The other task while we are here is for me to find and secure accommodation ready for when I start my placement. Houses for rent are not advertised. It is word of mouth, or drive around looking for the “house for rent” sign. Unfortunately it wasn’t to be for me this time. Our housing allowance is US$150/ month, and I couldn’t find anywhere under US$200. I’m not worried, a couple of vols working up here have said I can stay with them when I first arrive and look for somewhere. Chris another volunteer has said he knows of non VSO volunteers who are leaving around August September time, so I may be able to take over their lease. Time will tell.

The next day is the big trek home. I say big trek because it does take all day, as the above has to be repeated in the other PIU’s I will be working with in Pursat and Kampong Chnang (K Chnang). We left Battambang at 8:30 am and arrived back in PP at just after 7 pm.

It’s strange. The Battambang office is the most advances PIU in the sense that this province already has a conservation core zone area marked out, has stronger links with other NGO’s and government departments, but is the least advanced in the technology stakes, it doesn’t have a computer set up, and very few additional staff in the building. There is so much room, I will have my own office. As you travel back down, in the Pursat office, I am shown the computer I will be sharing with my other colleagues. The computer is set up; they are just waiting to learn how to use email. The final office we see in K Chnang has air conditioning! The office is crowded with people all working for the department of environment, not necessarily on the TSEMP.
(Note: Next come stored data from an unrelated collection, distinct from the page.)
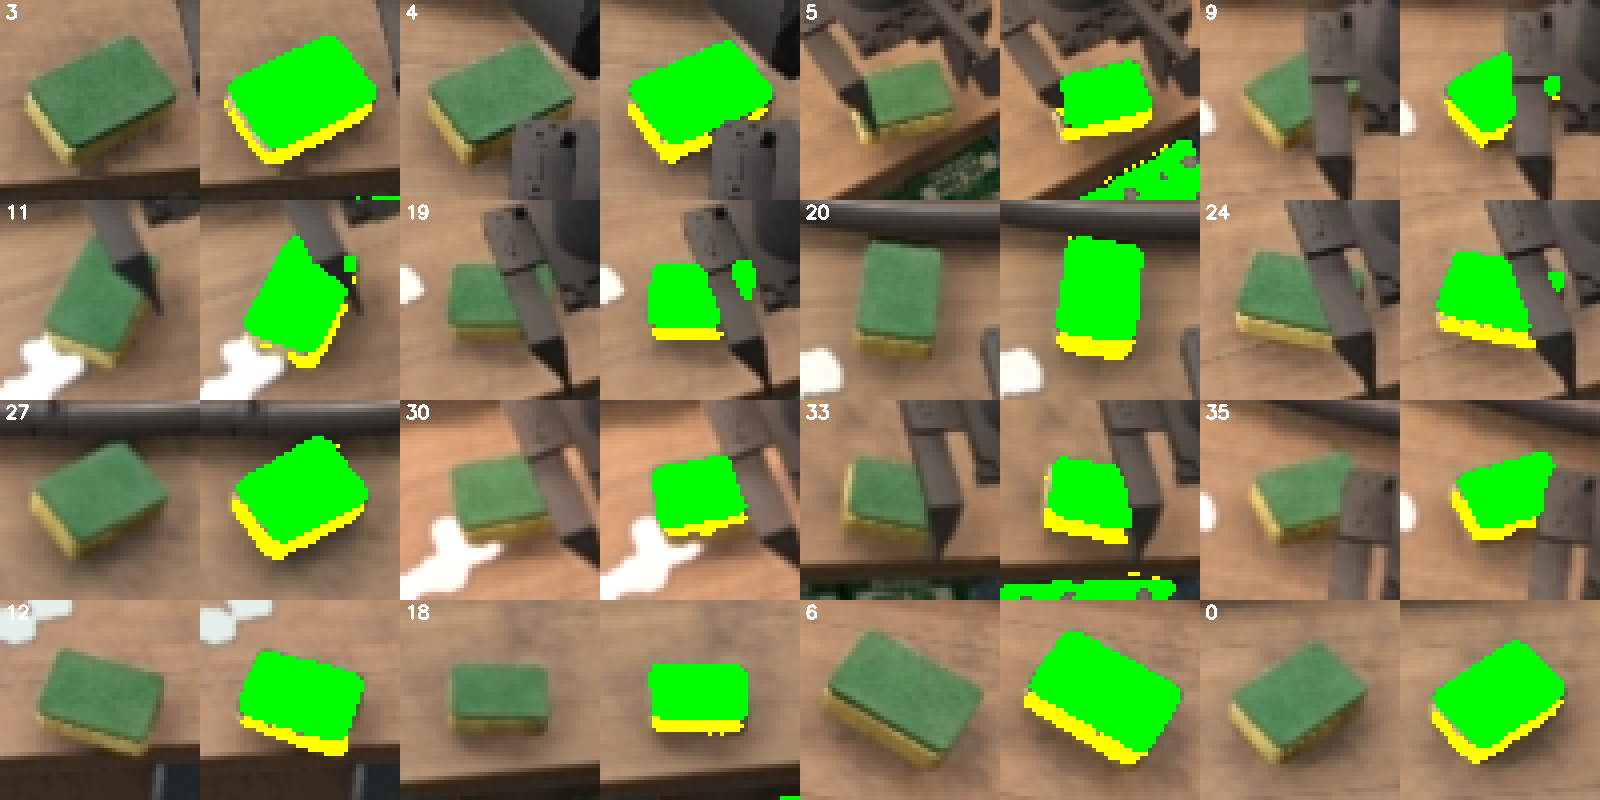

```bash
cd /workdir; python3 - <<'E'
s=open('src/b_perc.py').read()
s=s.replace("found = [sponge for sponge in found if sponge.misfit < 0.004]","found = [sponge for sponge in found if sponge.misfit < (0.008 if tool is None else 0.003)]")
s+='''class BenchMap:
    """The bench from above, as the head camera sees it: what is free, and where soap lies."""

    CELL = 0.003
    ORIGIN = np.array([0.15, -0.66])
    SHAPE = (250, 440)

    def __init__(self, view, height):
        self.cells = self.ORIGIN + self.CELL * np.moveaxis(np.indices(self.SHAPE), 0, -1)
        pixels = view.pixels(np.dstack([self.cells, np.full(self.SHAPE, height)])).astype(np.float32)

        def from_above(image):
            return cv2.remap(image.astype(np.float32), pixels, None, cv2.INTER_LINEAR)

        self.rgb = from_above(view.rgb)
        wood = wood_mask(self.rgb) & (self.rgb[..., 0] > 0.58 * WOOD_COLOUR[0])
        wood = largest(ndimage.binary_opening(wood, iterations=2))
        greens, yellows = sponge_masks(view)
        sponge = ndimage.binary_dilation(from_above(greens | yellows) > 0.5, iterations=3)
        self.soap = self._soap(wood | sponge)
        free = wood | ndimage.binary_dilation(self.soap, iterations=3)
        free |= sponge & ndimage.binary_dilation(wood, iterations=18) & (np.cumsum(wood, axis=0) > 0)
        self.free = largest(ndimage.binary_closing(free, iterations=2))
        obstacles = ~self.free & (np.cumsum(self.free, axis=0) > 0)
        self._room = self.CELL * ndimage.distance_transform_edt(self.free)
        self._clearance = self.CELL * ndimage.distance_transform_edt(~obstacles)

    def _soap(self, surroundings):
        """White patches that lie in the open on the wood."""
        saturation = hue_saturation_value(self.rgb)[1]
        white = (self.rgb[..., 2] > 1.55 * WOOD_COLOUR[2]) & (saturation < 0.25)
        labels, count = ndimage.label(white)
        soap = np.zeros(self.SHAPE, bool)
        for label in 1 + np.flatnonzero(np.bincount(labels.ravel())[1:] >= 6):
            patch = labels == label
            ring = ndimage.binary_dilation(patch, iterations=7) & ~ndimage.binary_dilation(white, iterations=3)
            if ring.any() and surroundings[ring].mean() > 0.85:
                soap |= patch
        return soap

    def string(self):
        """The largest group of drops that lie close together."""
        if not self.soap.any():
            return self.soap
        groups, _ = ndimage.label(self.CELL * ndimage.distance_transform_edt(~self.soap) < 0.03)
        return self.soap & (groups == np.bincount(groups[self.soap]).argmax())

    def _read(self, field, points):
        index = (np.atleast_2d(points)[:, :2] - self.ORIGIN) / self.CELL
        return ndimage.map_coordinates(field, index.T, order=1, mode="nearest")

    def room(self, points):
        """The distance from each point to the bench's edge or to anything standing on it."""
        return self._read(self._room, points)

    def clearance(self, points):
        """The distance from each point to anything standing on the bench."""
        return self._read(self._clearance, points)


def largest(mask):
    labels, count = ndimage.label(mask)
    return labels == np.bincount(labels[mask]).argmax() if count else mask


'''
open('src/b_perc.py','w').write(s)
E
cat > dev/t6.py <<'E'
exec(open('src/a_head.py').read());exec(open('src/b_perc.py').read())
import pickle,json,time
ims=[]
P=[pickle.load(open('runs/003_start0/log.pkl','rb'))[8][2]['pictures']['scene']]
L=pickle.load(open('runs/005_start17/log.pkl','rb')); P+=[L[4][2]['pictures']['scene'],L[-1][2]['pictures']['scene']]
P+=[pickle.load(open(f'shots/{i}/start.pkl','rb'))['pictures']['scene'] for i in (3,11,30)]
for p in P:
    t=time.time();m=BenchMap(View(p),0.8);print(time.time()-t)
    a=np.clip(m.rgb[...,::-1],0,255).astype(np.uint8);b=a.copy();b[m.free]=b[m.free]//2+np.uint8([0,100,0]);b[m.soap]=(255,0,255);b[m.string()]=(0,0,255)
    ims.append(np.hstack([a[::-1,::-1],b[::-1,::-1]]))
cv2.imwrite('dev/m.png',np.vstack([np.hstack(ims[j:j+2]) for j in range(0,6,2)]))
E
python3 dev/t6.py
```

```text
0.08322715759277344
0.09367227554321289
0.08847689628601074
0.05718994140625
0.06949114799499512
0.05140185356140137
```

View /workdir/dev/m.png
Oh, I must tell you, one of my colleagues in the Pursat office lives in a village near a floating village on the Tonle Sap Lake on the way from Pursat to K Chnang. As we leave this office, we stop in his village at a restaurant for lunch then we do a boat trip out onto the lake where I am shown the floating project office, where I may stay from time to time, amongst the floating houses. I found it extraordinary, so took loads of picture, some I have attached to this email as long as it works.

Now back to reality. Now our placement week has finished, all us new vols have met up again in K Cham. It’s back for some more language training. We are here now until the VSO conference in August. Our placement starts 21st August. Unless something exciting happens, I will probably write another newsletter after my first 2 week which takes us into September.

For a country that is struggling to get electricity out to all the provinces, there has been a technology gap. Most people in Cambodia have a mobile phone, and there is reception in most of the country.

If ever you find you need to use snail mail, all post has to go to the program office, and then it is distributed from there. It is the only reliable way of sending post to us. The address can be supplied upon request.

Well, I think I’ll leave this marathon newsletter here, get it sent, and then I can get on with some study before I fall behind with the language lessons.

Keep well,

Caroline

PS If ever you want to send me a Christmas or birthday present, red bush and chamomile tea would be good.